Dernière mise à jour : 2 mars 2020

"Elles disent le langage que tu parles est fait de mots qui te tuent"
Crédit photo : Monique Wittig


Sa vie est un puzzle, un puzzle plein de silences, de vide, d’inconnus: fragmentée.




Née en 1935 elle est théoricienne littéraire, écrivaine engagée ouvertement lesbienne, féministe matérialiste et pionnière dans le Mouvement de Libération des Femmes, Monique Wittig est une révolutionnaire. Révolutionnaire tant dans ses actions politiques que dans son oeuvre littéraire. En 1978, elle clôt sa conférence « La Pensée straight » par ces quelques mots: « Les lesbiennes ne sont pas des femmes ». L’onde de choc provoquée par ces paroles infuse encore jusque dans les pensées féministes les plus récentes. Par cette déclaration, Wittig inaugure le fait que l’hétérosexualité n’est ni naturelle, ni donnée mais qu’il s’agit bel et bien d’un régime politique. Être lesbienne, c’est donc être hors-la-loi du régime hétérosexuel. Vivre en société, c’est vivre en hétérosexualité; être lesbienne, c’est échapper à ce contrat social. La « lesbienne » apparaît ainsi comme un troisième genre susceptible de transcender la réduction binaire du sexe imposée par le système de l’hétérosexualité obligatoire. Pour Wittig, la distinction sexe-genre est toujours une supercherie: le sexe est toujours un sexe-social. Il serait faux de considérer les femmes comme « un groupe naturel », le simple exemple d’une société lesbienne détruit ce fait artificiel.


« Dans le cas des femmes l’idéologie va loin puisque nos corps aussi bien que notre pensée sont le produit de cette manipulation. Nous avons été forcées dans nos corps et dans notre pensée de correspondre, trait pour trait, avec l’idée de nature qui a été établie pour nous. »[i]

Wittig en appelle ainsi à détruire le « sexe » afin que les femmes, elles aussi, accèdent à un statut de sujet universel. Cette révolution est aussi un fait de langage.

« Le genre en tant que concept, exactement comme sexe, comme homme, comme femme, est un instrument qui sert à constituer le discours du contrat social en tant qu’hétérosexuel.[…] Les corps des acteurs sociaux, par exemple, sont formés par le langage abstrait aussi bien que par le langage non abstrait. »[ii]

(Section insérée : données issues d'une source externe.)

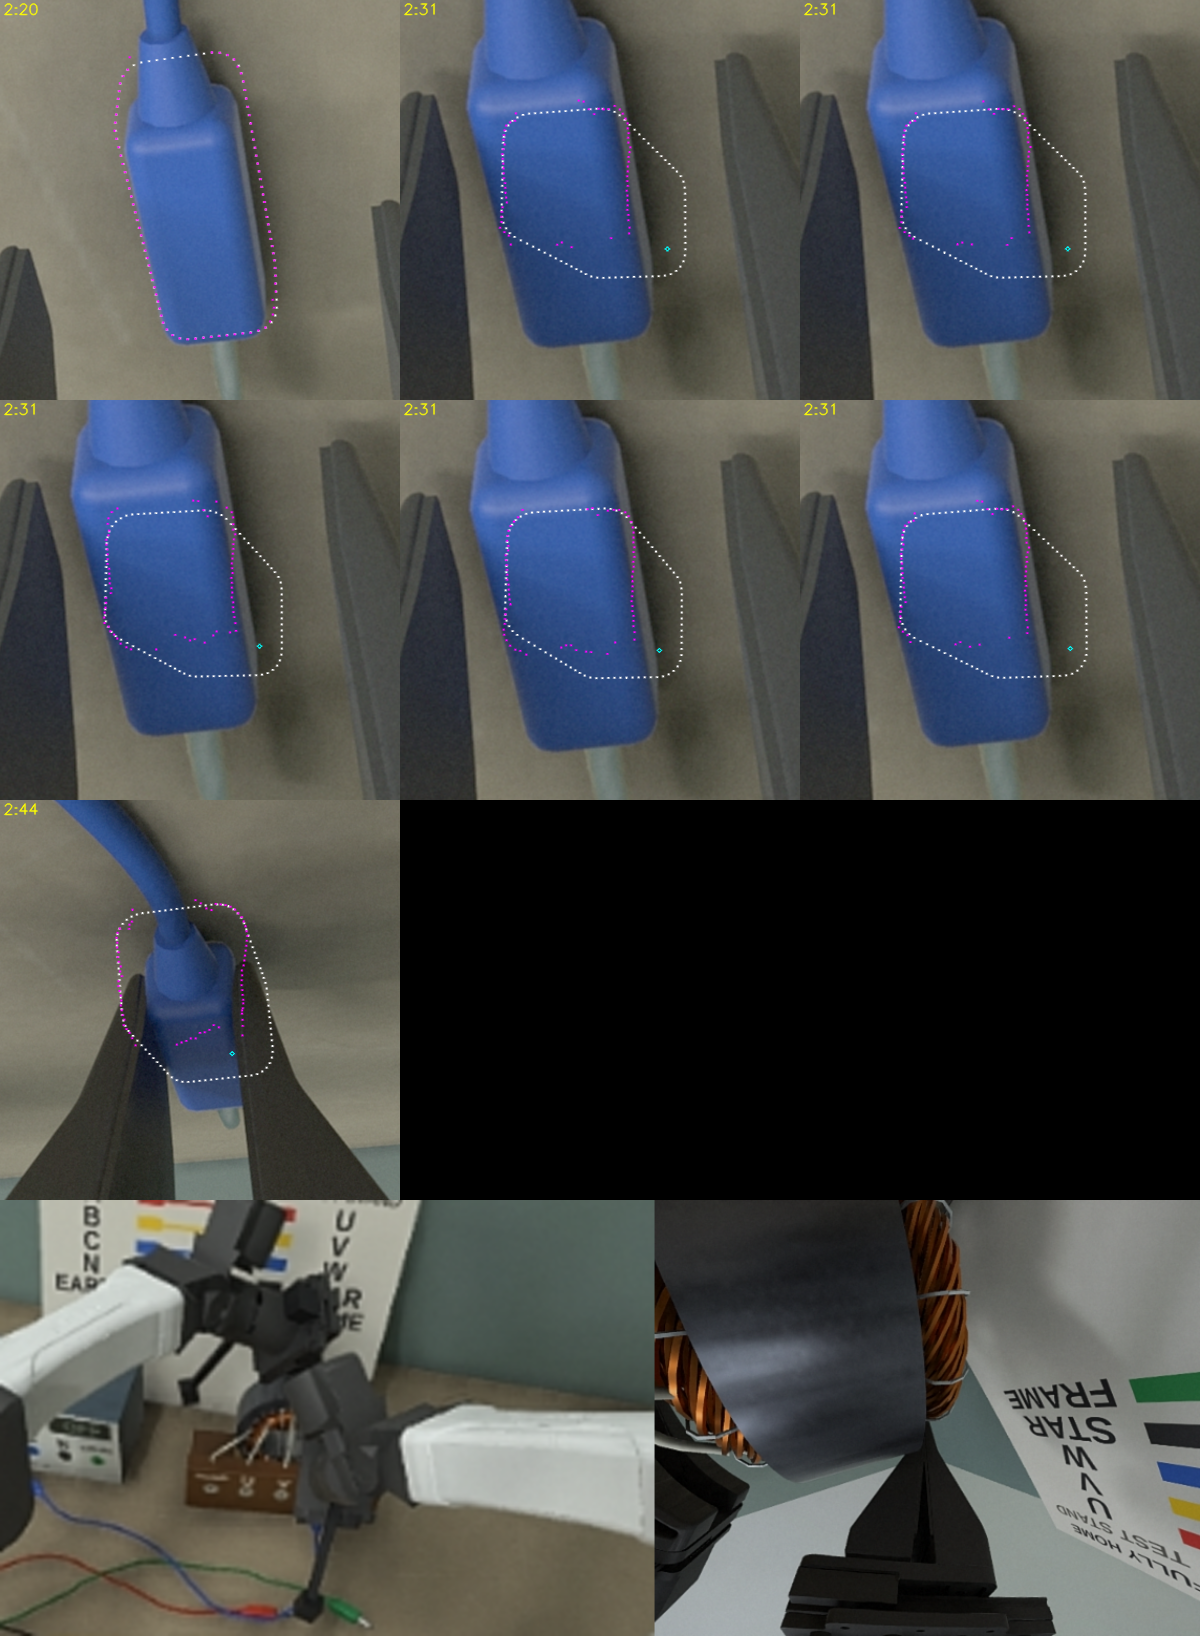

Si c’est bien au sein même de la langue que s’opère en partie la hiérarchisation et l’universalité de la supériorité du masculin sur le féminin, si c’est le langage aussi qui produit des corps « forcés », alors c’est le langage même qui doit être boulversé. Le «chantier littéraire»[iii] wittigien a pour projet de dépasser les limites du dicible, d’engager d’autres paradigmes, d’abord dans l’imaginaire puis dans le réel. La littérature est alors un terrain privilégié d’expérimentation, un lieu pour imaginer un au-delà de la construction sexuée, une manière d’inventer de nouveaux modèles d’existences, de nouvelles possibilités d’être. Monique Wittig peuple son chantier littéraire de sa nouvelle figure, celle de la lesbienne. Cette universalisation d’une marginalité apparaît comme une étape nécessaire vers l’abolition des catégories sexe-genre. Cette invention littéraire de la lesbienne, de son corps, permet l’émergence, dans le langage, d’une nouvelle fiction politique. Wittig invente la lesbienne dans les mots, invente de nouveaux horizons de possibilités humaines pour dépasser la binarisation du monde opérée par le langage.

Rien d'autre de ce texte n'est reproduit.